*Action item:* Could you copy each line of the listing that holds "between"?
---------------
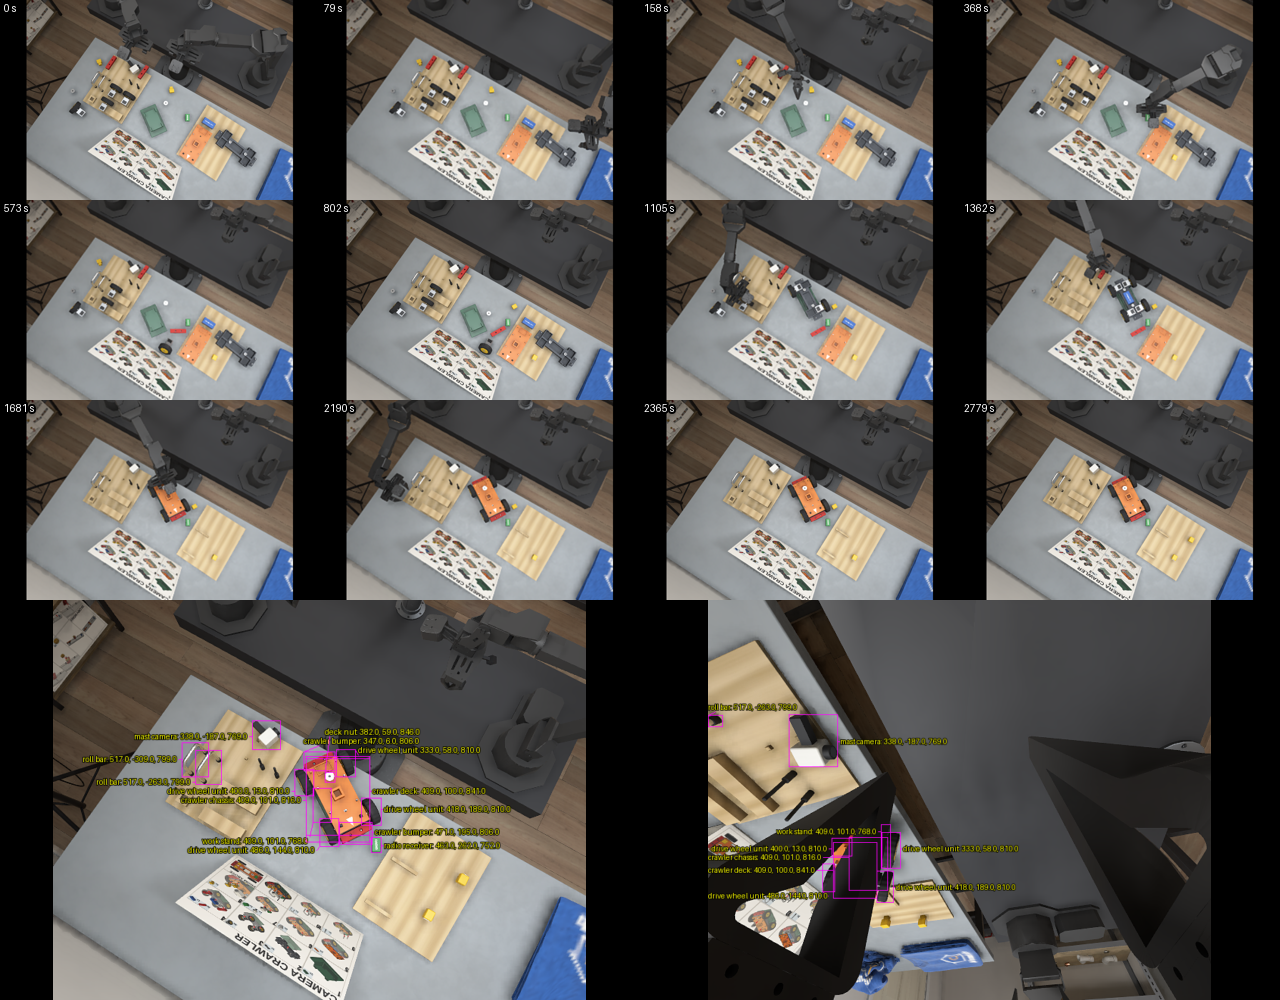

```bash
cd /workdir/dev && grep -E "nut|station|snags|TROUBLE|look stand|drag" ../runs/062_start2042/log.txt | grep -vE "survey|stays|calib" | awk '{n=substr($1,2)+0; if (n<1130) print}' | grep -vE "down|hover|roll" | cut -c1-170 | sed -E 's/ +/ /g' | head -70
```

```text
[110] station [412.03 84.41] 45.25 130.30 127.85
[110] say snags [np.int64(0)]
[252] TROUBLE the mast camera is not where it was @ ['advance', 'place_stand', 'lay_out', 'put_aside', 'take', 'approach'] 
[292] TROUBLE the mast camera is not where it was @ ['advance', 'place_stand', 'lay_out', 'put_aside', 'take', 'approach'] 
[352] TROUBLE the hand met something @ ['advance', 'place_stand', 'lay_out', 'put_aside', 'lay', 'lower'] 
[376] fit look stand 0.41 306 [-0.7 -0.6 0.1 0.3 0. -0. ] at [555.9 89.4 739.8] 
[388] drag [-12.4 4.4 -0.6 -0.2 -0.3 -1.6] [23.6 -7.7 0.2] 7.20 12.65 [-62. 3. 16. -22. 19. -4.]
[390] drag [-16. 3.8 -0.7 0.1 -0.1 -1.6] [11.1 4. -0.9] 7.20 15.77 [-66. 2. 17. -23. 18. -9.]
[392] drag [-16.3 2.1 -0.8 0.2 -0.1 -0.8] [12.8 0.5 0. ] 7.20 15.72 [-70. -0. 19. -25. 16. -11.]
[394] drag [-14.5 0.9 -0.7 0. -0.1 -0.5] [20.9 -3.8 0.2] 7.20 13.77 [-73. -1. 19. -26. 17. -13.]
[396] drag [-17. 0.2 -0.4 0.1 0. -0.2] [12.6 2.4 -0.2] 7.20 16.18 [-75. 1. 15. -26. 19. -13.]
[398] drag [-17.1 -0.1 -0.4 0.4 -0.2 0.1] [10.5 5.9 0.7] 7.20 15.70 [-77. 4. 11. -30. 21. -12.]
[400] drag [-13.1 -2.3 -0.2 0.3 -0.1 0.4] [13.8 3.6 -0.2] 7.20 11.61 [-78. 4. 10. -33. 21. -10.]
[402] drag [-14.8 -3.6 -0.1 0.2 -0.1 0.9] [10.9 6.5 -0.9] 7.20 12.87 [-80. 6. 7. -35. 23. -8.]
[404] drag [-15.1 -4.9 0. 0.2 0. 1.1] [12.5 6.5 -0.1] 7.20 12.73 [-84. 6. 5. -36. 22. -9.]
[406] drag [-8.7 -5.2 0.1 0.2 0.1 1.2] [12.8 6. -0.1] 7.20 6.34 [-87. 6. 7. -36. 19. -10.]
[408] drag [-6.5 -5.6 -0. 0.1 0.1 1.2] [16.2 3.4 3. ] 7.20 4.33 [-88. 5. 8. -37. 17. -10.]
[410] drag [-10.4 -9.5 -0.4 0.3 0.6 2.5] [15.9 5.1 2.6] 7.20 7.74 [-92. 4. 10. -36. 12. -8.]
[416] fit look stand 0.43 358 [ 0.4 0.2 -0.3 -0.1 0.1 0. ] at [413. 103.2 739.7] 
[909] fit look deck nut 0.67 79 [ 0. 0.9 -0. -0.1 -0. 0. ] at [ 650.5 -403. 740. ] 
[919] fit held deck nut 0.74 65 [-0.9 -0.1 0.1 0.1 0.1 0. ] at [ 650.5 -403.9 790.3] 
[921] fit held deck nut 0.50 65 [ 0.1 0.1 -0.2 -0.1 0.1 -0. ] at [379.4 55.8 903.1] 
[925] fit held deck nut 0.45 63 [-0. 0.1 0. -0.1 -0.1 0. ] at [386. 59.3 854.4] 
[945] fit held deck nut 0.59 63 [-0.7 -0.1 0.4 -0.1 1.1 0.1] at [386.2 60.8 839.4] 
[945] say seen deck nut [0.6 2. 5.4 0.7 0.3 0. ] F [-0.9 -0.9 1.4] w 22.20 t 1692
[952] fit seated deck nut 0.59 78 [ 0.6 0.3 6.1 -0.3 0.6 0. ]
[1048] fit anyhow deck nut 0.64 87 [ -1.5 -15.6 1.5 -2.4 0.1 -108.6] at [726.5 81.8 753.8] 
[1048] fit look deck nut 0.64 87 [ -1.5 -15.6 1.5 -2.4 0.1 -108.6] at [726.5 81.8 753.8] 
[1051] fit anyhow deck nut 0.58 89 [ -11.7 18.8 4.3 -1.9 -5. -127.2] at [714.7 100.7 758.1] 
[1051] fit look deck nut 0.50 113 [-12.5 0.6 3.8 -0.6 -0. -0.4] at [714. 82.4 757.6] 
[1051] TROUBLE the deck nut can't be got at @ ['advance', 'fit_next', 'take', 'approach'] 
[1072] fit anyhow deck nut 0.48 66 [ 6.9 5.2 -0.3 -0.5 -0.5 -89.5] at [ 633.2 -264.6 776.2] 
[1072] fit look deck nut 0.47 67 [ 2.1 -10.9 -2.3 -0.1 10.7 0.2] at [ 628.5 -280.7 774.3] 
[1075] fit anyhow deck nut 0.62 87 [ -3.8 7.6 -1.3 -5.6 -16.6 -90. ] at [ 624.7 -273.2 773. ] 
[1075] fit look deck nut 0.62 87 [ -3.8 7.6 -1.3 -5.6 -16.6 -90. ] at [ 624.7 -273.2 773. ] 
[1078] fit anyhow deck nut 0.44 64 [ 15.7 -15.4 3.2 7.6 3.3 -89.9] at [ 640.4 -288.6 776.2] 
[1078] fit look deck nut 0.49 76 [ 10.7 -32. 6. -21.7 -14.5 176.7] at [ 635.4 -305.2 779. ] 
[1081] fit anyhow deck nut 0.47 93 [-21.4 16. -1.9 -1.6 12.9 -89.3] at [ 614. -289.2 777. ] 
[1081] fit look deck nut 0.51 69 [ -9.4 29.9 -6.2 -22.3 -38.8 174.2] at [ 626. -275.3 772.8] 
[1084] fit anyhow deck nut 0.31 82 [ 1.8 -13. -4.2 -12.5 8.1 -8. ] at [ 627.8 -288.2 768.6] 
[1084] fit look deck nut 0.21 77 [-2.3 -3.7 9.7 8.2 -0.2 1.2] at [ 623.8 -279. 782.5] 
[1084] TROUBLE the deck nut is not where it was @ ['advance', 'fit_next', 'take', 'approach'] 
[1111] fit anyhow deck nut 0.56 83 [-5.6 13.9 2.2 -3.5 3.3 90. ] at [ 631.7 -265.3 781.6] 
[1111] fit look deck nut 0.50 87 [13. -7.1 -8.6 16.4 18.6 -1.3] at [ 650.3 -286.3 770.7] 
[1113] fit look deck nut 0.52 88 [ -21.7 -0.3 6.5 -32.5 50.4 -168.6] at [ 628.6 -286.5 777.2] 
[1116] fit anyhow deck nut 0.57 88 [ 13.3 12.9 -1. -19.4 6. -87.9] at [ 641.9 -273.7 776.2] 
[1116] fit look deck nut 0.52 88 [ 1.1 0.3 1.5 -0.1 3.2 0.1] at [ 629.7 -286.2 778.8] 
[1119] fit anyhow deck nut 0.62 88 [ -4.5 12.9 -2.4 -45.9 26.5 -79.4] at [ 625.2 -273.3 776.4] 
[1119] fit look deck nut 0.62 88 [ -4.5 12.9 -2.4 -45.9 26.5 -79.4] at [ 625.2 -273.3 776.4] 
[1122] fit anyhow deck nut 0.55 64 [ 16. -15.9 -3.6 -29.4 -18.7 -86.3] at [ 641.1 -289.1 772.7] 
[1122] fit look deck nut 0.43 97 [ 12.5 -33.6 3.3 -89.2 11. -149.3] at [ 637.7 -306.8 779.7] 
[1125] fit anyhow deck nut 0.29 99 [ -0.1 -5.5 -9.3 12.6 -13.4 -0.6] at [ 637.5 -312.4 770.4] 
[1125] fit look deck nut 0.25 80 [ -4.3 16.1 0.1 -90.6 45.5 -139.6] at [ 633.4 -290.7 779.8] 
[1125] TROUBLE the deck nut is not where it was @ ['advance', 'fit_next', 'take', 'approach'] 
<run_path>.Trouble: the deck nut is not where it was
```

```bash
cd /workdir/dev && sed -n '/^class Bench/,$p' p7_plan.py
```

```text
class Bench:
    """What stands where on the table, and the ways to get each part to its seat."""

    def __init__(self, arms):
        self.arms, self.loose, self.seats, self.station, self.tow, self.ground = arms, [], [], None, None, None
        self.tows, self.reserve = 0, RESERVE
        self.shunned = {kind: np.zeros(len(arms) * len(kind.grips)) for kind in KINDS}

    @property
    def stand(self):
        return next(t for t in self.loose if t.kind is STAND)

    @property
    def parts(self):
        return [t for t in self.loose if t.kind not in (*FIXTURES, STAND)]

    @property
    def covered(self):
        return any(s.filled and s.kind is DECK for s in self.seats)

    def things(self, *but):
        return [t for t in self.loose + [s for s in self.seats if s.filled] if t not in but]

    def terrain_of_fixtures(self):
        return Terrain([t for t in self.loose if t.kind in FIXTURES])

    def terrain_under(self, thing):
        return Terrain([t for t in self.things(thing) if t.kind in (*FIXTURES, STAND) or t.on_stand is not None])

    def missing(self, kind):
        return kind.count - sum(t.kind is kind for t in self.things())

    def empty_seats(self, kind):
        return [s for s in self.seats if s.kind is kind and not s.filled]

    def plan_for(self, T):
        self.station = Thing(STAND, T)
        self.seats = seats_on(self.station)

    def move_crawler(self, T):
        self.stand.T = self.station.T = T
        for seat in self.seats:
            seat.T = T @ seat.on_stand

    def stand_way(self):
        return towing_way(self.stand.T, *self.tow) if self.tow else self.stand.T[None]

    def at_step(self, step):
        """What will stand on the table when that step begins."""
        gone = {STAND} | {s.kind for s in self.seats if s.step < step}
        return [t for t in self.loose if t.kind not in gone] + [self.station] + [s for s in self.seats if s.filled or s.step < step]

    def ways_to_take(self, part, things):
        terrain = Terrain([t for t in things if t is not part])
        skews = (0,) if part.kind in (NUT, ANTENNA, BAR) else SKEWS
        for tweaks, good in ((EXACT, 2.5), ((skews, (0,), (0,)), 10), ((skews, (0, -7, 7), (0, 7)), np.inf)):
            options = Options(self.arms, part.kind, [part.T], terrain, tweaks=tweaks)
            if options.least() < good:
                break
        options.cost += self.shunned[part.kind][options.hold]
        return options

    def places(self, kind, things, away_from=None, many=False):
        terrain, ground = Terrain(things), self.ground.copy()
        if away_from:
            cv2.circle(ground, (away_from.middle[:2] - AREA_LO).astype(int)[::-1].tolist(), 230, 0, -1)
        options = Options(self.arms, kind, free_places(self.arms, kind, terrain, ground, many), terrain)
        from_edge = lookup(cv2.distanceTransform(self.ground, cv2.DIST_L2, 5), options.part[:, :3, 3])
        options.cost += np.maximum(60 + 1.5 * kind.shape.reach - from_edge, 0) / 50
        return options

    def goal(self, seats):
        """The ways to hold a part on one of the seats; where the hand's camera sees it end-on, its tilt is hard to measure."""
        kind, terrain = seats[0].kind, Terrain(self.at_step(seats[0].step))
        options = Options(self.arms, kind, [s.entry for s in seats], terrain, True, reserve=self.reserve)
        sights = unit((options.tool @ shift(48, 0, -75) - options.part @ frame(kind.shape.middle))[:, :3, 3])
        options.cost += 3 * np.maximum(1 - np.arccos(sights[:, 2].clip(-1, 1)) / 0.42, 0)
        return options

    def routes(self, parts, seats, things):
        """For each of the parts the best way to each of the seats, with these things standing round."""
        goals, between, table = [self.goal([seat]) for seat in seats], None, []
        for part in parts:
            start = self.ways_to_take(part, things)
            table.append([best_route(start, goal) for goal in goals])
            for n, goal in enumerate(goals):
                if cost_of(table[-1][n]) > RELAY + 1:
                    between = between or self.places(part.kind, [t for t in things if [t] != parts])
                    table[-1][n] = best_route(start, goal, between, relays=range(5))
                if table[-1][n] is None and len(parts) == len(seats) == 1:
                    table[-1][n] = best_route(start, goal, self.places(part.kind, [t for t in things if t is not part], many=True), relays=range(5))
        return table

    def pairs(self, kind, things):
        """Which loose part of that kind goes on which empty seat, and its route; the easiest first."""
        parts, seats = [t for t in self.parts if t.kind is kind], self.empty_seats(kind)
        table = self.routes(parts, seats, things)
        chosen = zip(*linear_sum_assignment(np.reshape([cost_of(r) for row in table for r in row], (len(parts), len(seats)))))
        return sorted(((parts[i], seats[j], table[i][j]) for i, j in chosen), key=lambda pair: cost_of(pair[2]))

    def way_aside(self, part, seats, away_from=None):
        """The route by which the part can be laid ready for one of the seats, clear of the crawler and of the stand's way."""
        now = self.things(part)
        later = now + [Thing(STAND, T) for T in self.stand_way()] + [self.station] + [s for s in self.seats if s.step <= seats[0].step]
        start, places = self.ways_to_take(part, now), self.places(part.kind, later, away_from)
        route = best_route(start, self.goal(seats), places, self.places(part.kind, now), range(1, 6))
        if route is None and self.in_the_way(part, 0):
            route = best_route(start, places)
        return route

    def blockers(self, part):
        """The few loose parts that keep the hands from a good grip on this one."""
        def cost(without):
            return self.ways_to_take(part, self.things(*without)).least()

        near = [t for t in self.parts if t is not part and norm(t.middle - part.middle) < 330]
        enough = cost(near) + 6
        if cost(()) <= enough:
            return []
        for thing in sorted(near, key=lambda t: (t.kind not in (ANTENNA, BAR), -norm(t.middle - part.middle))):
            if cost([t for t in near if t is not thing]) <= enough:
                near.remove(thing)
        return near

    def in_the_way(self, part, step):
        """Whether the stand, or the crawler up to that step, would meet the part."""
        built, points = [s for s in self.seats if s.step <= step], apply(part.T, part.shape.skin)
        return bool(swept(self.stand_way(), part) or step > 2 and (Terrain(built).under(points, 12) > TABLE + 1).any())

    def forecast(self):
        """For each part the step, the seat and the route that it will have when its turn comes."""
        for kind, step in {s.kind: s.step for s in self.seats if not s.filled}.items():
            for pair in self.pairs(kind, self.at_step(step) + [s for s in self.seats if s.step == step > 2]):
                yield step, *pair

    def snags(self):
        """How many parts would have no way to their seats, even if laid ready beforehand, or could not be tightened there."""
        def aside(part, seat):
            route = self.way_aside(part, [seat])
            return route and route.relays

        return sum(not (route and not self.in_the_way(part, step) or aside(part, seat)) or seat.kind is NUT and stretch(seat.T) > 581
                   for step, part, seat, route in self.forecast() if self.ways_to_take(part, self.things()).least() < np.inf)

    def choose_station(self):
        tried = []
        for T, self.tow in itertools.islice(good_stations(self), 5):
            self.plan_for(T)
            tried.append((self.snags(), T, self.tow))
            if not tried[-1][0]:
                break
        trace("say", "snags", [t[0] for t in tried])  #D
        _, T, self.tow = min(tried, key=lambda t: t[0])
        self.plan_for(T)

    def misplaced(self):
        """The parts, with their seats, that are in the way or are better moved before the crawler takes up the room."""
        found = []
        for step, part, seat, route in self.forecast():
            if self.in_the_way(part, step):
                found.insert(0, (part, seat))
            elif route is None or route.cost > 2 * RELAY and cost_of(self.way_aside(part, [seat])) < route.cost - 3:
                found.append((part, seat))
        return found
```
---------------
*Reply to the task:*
        goals, between, table = [self.goal([seat]) for seat in seats], None, []
                    between = between or self.places(part.kind, [t for t in things if [t] != parts])
                    table[-1][n] = best_route(start, goal, between, relays=range(5))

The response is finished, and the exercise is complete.